Characterizing two-phase flow relative permeabilities in chemicalflooding using a pore-scale network model
A dynamic pore-scale network model is presented for investigating the effects of interfacial tension and oil-water viscosity on relative permeability during chemical flooding. This model takes into account both viscous and capillary forces in analyzing the impact of chemical properties on flow behavior or displacement configuration, as opposed to the conventional or invasion percolation algorithm which incorporates capillary pressure only. The study results indicate that both water and oil relative-permeability curves are dependent strongly on interfacial tension as well as an oil-water viscosity ratio.
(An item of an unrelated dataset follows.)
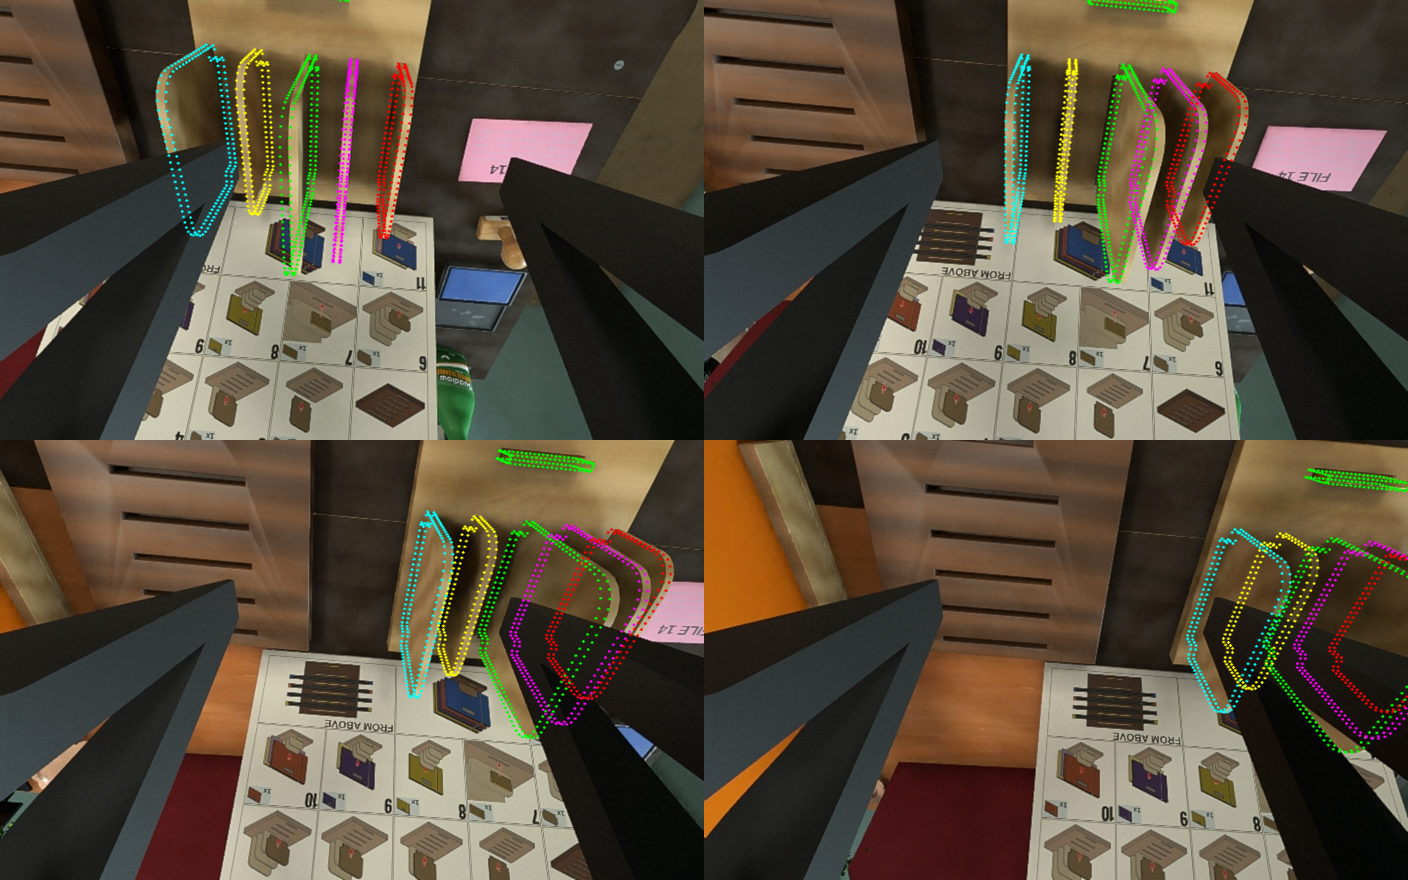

In particular, water and oil relative-permeability curves are both found to shift upward as interfacial tension is reduced, and they both tend to become linear versus saturation once interfacial tension is at low values. In addition, the oil-water viscosity ratio appears to have only a small effect under conditions of high interfacial tension. When the interfacial tension is low, however, water relative permeability decreases more rapidly (with the increase in the aqueous-phase viscosity) than oil relative permeability. The breakthrough saturation of the aqueous phase during chemical flooding tends to decrease with the reduction of interfacial tension and may also be affected by the oil-water viscosity ratio.
- Research Organization:
- Lawrence Berkeley National Lab. (LBNL), Berkeley, CA (United States)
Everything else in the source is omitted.